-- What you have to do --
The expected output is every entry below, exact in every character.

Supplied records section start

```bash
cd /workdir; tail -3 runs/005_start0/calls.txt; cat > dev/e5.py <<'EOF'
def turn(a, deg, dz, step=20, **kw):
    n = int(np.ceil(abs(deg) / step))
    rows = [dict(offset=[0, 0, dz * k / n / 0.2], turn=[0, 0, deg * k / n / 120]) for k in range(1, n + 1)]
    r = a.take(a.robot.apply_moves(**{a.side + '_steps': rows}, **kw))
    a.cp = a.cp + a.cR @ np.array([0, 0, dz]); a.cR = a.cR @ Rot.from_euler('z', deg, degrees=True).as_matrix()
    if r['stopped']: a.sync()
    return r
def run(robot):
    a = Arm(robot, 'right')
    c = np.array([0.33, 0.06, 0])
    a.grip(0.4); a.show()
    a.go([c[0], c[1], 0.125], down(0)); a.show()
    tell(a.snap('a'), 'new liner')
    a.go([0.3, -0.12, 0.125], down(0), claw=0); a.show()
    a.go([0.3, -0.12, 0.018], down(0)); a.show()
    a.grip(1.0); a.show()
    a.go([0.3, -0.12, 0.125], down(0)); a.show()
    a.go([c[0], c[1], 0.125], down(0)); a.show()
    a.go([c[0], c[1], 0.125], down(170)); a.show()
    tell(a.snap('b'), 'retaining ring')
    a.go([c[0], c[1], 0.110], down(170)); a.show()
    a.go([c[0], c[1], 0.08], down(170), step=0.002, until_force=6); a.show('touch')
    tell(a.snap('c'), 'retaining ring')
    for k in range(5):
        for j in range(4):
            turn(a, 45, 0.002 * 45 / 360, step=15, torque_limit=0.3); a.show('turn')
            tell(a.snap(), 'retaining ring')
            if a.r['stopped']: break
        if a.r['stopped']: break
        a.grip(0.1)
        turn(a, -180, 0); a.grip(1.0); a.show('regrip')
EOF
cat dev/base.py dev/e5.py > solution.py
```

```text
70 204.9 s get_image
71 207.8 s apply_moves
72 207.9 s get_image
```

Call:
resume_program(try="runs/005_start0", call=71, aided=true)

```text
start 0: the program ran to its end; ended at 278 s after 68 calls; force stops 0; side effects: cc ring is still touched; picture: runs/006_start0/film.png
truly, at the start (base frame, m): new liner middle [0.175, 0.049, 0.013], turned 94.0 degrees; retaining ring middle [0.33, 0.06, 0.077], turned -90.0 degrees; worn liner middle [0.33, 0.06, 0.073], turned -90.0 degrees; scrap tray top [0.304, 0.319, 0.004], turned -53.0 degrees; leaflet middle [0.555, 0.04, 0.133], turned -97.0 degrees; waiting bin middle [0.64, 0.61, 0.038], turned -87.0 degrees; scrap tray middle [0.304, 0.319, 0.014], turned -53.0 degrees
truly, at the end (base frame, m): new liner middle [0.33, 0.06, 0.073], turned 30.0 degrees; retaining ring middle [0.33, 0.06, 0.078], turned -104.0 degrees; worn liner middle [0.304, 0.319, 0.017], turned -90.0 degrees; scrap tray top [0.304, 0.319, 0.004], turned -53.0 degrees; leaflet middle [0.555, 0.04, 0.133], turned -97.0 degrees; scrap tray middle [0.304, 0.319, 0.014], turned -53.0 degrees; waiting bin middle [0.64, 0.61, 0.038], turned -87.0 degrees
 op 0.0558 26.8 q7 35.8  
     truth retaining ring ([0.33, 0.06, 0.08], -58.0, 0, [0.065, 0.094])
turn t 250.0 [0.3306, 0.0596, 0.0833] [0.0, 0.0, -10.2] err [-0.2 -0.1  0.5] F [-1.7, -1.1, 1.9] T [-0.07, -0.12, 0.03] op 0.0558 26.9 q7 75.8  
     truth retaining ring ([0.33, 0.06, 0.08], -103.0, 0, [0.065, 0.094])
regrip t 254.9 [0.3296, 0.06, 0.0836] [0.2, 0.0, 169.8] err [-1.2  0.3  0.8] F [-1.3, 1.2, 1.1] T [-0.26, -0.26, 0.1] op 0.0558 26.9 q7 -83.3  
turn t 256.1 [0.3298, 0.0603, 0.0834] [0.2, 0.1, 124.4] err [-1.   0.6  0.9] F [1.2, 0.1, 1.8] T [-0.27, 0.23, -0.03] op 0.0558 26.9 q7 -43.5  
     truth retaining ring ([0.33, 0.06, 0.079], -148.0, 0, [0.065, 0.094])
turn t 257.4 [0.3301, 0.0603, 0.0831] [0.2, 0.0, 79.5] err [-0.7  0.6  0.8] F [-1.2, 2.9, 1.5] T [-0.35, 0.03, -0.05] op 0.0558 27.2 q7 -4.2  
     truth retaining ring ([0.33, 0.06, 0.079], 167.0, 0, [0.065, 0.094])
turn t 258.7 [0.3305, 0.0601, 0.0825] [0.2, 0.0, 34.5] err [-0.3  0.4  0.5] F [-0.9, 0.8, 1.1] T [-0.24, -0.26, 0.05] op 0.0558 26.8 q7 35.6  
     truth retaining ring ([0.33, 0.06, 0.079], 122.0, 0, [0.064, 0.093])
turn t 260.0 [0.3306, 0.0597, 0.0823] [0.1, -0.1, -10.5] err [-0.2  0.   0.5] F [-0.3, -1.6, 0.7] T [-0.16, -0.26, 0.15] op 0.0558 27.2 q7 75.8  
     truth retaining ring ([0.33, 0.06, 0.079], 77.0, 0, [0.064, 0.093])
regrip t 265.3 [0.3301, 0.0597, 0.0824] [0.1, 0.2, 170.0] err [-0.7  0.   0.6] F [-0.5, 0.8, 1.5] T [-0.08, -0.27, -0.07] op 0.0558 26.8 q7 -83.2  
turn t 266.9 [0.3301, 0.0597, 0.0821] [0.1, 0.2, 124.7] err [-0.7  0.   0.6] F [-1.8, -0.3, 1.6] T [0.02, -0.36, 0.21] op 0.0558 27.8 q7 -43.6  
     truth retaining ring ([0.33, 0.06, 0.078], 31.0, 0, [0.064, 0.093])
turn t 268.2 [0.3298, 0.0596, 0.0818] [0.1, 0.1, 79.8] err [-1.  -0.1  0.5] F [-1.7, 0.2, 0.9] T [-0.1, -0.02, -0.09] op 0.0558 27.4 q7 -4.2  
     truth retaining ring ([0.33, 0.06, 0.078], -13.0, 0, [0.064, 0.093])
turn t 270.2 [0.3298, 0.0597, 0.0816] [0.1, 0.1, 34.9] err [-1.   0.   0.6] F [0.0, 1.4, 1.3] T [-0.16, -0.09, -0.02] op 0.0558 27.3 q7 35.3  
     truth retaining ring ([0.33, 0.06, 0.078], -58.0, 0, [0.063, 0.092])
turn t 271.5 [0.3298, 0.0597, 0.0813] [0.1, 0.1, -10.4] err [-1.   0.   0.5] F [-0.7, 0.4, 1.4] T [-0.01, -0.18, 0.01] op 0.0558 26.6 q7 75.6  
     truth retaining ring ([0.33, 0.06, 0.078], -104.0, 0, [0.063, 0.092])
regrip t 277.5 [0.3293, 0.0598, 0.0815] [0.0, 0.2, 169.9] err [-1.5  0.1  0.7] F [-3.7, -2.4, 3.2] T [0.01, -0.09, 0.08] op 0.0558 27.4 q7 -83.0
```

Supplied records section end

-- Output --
```bash
cd /workdir; tail -3 runs/005_start0/calls.txt; cat > dev/e5.py <<'EOF'
def turn(a, deg, dz, step=20, **kw):
    n = int(np.ceil(abs(deg) / step))
    rows = [dict(offset=[0, 0, dz * k / n / 0.2], turn=[0, 0, deg * k / n / 120]) for k in range(1, n + 1)]
    r = a.take(a.robot.apply_moves(**{a.side + '_steps': rows}, **kw))
    a.cp = a.cp + a.cR @ np.array([0, 0, dz]); a.cR = a.cR @ Rot.from_euler('z', deg, degrees=True).as_matrix()
    if r['stopped']: a.sync()
    return r
def run(robot):
    a = Arm(robot, 'right')
    c = np.array([0.33, 0.06, 0])
    a.grip(0.4); a.show()
    a.go([c[0], c[1], 0.125], down(0)); a.show()
    tell(a.snap('a'), 'new liner')
    a.go([0.3, -0.12, 0.125], down(0), claw=0); a.show()
    a.go([0.3, -0.12, 0.018], down(0)); a.show()
    a.grip(1.0); a.show()
    a.go([0.3, -0.12, 0.125], down(0)); a.show()
    a.go([c[0], c[1], 0.125], down(0)); a.show()
    a.go([c[0], c[1], 0.125], down(170)); a.show()
    tell(a.snap('b'), 'retaining ring')
    a.go([c[0], c[1], 0.110], down(170)); a.show()
    a.go([c[0], c[1], 0.08], down(170), step=0.002, until_force=6); a.show('touch')
    tell(a.snap('c'), 'retaining ring')
    for k in range(5):
        for j in range(4):
            turn(a, 45, 0.002 * 45 / 360, step=15, torque_limit=0.3); a.show('turn')
            tell(a.snap(), 'retaining ring')
            if a.r['stopped']: break
        if a.r['stopped']: break
        a.grip(0.1)
        turn(a, -180, 0); a.grip(1.0); a.show('regrip')
EOF
cat dev/base.py dev/e5.py > solution.py
```

```text
70 204.9 s get_image
71 207.8 s apply_moves
72 207.9 s get_image
```

Call:
resume_program(try="runs/005_start0", call=71, aided=true)

```text
start 0: the program ran to its end; ended at 278 s after 68 calls; force stops 0; side effects: cc ring is still touched; picture: runs/006_start0/film.png
truly, at the start (base frame, m): new liner middle [0.175, 0.049, 0.013], turned 94.0 degrees; retaining ring middle [0.33, 0.06, 0.077], turned -90.0 degrees; worn liner middle [0.33, 0.06, 0.073], turned -90.0 degrees; scrap tray top [0.304, 0.319, 0.004], turned -53.0 degrees; leaflet middle [0.555, 0.04, 0.133], turned -97.0 degrees; waiting bin middle [0.64, 0.61, 0.038], turned -87.0 degrees; scrap tray middle [0.304, 0.319, 0.014], turned -53.0 degrees
truly, at the end (base frame, m): new liner middle [0.33, 0.06, 0.073], turned 30.0 degrees; retaining ring middle [0.33, 0.06, 0.078], turned -104.0 degrees; worn liner middle [0.304, 0.319, 0.017], turned -90.0 degrees; scrap tray top [0.304, 0.319, 0.004], turned -53.0 degrees; leaflet middle [0.555, 0.04, 0.133], turned -97.0 degrees; scrap tray middle [0.304, 0.319, 0.014], turned -53.0 degrees; waiting bin middle [0.64, 0.61, 0.038], turned -87.0 degrees
 op 0.0558 26.8 q7 35.8  
     truth retaining ring ([0.33, 0.06, 0.08], -58.0, 0, [0.065, 0.094])
turn t 250.0 [0.3306, 0.0596, 0.0833] [0.0, 0.0, -10.2] err [-0.2 -0.1  0.5] F [-1.7, -1.1, 1.9] T [-0.07, -0.12, 0.03] op 0.0558 26.9 q7 75.8  
     truth retaining ring ([0.33, 0.06, 0.08], -103.0, 0, [0.065, 0.094])
regrip t 254.9 [0.3296, 0.06, 0.0836] [0.2, 0.0, 169.8] err [-1.2  0.3  0.8] F [-1.3, 1.2, 1.1] T [-0.26, -0.26, 0.1] op 0.0558 26.9 q7 -83.3  
turn t 256.1 [0.3298, 0.0603, 0.0834] [0.2, 0.1, 124.4] err [-1.   0.6  0.9] F [1.2, 0.1, 1.8] T [-0.27, 0.23, -0.03] op 0.0558 26.9 q7 -43.5  
     truth retaining ring ([0.33, 0.06, 0.079], -148.0, 0, [0.065, 0.094])
turn t 257.4 [0.3301, 0.0603, 0.0831] [0.2, 0.0, 79.5] err [-0.7  0.6  0.8] F [-1.2, 2.9, 1.5] T [-0.35, 0.03, -0.05] op 0.0558 27.2 q7 -4.2  
     truth retaining ring ([0.33, 0.06, 0.079], 167.0, 0, [0.065, 0.094])
turn t 258.7 [0.3305, 0.0601, 0.0825] [0.2, 0.0, 34.5] err [-0.3  0.4  0.5] F [-0.9, 0.8, 1.1] T [-0.24, -0.26, 0.05] op 0.0558 26.8 q7 35.6  
     truth retaining ring ([0.33, 0.06, 0.079], 122.0, 0, [0.064, 0.093])
turn t 260.0 [0.3306, 0.0597, 0.0823] [0.1, -0.1, -10.5] err [-0.2  0.   0.5] F [-0.3, -1.6, 0.7] T [-0.16, -0.26, 0.15] op 0.0558 27.2 q7 75.8  
     truth retaining ring ([0.33, 0.06, 0.079], 77.0, 0, [0.064, 0.093])
regrip t 265.3 [0.3301, 0.0597, 0.0824] [0.1, 0.2, 170.0] err [-0.7  0.   0.6] F [-0.5, 0.8, 1.5] T [-0.08, -0.27, -0.07] op 0.0558 26.8 q7 -83.2  
turn t 266.9 [0.3301, 0.0597, 0.0821] [0.1, 0.2, 124.7] err [-0.7  0.   0.6] F [-1.8, -0.3, 1.6] T [0.02, -0.36, 0.21] op 0.0558 27.8 q7 -43.6  
     truth retaining ring ([0.33, 0.06, 0.078], 31.0, 0, [0.064, 0.093])
turn t 268.2 [0.3298, 0.0596, 0.0818] [0.1, 0.1, 79.8] err [-1.  -0.1  0.5] F [-1.7, 0.2, 0.9] T [-0.1, -0.02, -0.09] op 0.0558 27.4 q7 -4.2  
     truth retaining ring ([0.33, 0.06, 0.078], -13.0, 0, [0.064, 0.093])
turn t 270.2 [0.3298, 0.0597, 0.0816] [0.1, 0.1, 34.9] err [-1.   0.   0.6] F [0.0, 1.4, 1.3] T [-0.16, -0.09, -0.02] op 0.0558 27.3 q7 35.3  
     truth retaining ring ([0.33, 0.06, 0.078], -58.0, 0, [0.063, 0.092])
turn t 271.5 [0.3298, 0.0597, 0.0813] [0.1, 0.1, -10.4] err [-1.   0.   0.5] F [-0.7, 0.4, 1.4] T [-0.01, -0.18, 0.01] op 0.0558 26.6 q7 75.6  
     truth retaining ring ([0.33, 0.06, 0.078], -104.0, 0, [0.063, 0.092])
regrip t 277.5 [0.3293, 0.0598, 0.0815] [0.0, 0.2, 169.9] err [-1.5  0.1  0.7] F [-3.7, -2.4, 3.2] T [0.01, -0.09, 0.08] op 0.0558 27.4 q7 -83.0
```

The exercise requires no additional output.